This week Web Wednesday brings the focus to NZ education research through

  1. The Education Hub
  2. NZCER press
  3. NZARE
  4. More

Education Hub

The Education Hub – is a growing resource for teachers from early childhood to senior secondary. On the site you will find a wide range of information including recordings of  webinars, short readable summaries of research, and practical information to help you with your classroom practice.
As we head into exam mode the sections on retrieval practice and spaced practice might be useful guides

Follow The Education Hub on Facebook for quick updates

NZCER Press

NZCER  press publish the quarterly SET journal which many schools subscribe to. The journal is available online and in print and may be floating around your staffroom or in your library; if not ask your school to subscribe to access all current and previous articles.

The first issue for 2020 has a focus section on “mathematics and statistics in a changing world”.  This includes articles from Pip Arnold, Chris Wild, Maxine Pfannkuch and Stephanie Budgett on how our students of all ages can operate like real statisticians, opportunities created through looking at the Samoan sāsā and the experiences of teachers (kaiako) teaching pāngarau (mathematics) in a Māori-medium modern learning environment (MLE). Read the editorial here 

In response to COVID a collection of articles have been made freely available to everyone. Topics include: leadership, wellbeing, digital learning, resilience, games and playing, learning at home, culturally responsive pedagogy and more.  Find the collection here: https://doi.org/10.18296/set.Covid-19

Two SET articles that might be of interest.

NZARE

NZ Association for Research in Education (NZARE) publish through SpingerLink which some schools subscribe to through their library and most University Libraries subscribe to. Each issue usually has one or two unlocked articles. The current issue  Volume 55 Issue 1 July 2020  is hot off the press. In this issue the open access article, Assessment by Comparative Judgement: An Application to Secondary Statistics and English in New Zealand provides an insight into the alternative approach of using comparative judgement to mark Level 2 inferences. Have a read.

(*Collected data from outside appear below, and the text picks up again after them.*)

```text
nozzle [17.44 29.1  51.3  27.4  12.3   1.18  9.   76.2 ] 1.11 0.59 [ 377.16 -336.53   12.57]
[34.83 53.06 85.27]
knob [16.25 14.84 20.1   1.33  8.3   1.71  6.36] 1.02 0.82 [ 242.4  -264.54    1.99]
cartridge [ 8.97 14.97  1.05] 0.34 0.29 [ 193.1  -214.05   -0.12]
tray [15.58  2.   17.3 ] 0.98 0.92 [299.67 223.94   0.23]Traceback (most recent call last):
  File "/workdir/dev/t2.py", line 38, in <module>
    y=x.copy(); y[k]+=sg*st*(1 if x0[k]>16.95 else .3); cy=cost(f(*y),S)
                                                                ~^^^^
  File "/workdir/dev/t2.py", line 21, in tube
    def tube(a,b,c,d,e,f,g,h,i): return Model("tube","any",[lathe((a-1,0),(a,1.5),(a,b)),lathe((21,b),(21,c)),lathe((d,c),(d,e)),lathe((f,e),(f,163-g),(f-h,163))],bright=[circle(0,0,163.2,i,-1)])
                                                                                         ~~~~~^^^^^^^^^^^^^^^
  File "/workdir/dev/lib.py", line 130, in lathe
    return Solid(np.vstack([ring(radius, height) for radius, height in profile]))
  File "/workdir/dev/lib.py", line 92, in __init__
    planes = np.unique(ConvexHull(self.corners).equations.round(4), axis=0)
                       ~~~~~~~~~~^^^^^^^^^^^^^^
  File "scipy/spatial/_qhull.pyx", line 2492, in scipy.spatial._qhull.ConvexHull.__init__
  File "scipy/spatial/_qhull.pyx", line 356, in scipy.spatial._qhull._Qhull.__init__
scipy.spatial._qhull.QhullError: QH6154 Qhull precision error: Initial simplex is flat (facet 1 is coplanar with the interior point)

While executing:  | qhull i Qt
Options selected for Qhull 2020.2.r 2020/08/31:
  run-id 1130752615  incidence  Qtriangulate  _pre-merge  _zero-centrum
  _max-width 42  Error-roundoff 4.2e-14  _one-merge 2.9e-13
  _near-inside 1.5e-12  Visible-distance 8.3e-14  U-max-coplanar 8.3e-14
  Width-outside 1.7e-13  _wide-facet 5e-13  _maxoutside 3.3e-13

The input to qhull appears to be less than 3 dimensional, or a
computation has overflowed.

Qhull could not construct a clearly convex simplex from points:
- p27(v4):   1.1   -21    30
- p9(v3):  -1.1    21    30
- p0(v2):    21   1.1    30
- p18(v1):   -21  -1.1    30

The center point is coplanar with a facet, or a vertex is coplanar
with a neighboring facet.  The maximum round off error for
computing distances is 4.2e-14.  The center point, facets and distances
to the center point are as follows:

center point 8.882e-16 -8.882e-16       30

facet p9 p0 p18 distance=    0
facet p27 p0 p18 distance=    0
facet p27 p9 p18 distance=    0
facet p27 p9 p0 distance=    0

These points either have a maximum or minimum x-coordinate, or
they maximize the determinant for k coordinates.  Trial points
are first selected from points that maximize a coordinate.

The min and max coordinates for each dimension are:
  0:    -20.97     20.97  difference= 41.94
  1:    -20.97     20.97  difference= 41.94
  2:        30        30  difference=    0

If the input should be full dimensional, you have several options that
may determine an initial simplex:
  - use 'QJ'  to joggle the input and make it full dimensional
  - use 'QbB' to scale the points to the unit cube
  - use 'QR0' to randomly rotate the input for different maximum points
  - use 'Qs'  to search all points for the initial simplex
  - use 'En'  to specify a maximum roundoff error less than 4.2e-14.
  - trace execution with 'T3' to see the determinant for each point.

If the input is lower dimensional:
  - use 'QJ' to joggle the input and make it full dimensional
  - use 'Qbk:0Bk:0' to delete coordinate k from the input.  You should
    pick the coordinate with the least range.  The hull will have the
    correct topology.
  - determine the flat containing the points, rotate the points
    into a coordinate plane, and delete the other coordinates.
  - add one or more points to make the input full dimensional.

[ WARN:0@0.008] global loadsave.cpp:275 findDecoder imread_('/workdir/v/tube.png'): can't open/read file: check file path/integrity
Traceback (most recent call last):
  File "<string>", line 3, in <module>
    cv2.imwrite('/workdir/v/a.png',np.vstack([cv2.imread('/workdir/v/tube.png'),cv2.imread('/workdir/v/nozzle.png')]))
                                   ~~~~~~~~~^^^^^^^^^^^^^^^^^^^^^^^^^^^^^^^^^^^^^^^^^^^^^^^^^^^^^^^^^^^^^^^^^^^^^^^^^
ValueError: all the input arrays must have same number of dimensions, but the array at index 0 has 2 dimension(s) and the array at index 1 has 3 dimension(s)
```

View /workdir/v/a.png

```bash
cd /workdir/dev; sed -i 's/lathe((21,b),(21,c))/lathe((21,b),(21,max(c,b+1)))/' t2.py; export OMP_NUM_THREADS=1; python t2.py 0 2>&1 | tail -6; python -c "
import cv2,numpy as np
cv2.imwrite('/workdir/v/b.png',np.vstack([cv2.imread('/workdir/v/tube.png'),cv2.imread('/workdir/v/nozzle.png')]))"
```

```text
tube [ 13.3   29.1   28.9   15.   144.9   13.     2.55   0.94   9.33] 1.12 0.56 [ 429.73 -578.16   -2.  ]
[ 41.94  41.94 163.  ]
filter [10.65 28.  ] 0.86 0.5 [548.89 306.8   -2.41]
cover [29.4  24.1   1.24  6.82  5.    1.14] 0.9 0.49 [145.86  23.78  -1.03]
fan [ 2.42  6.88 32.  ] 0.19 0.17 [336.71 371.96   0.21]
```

NZARE also shares information and research on educational topics related to Aotearoa New Zealand via their official blog Ipu Kererū . You can follow NZARE on Facebook

More

From the Waikato Journal of Education: Vol 21 No 1. Developing algebraic understanding  through talk and writing. This article documents a pilot study involving an urban secondary school and Year 9 students at the teaching of expanding and factorising. Some of the strategies used were concept circles, snowballing, paired feedback and translating language from plain speech to algenraic representation and back. The study highlights the need to be deliberate about teaching mathematical writing and to link writing conventions in mathematics with those in English.

The Teacher & Learning Research Initiative (TLRI) is another source of research articles published as a result of in school projects. View and download completed reports and discussion papers of interest here

And a reminder about the Prismatic and the Statistics and Data science educator, two newish online journals for NZ mathematics and statistics teachers. Both these journals welcome contributions.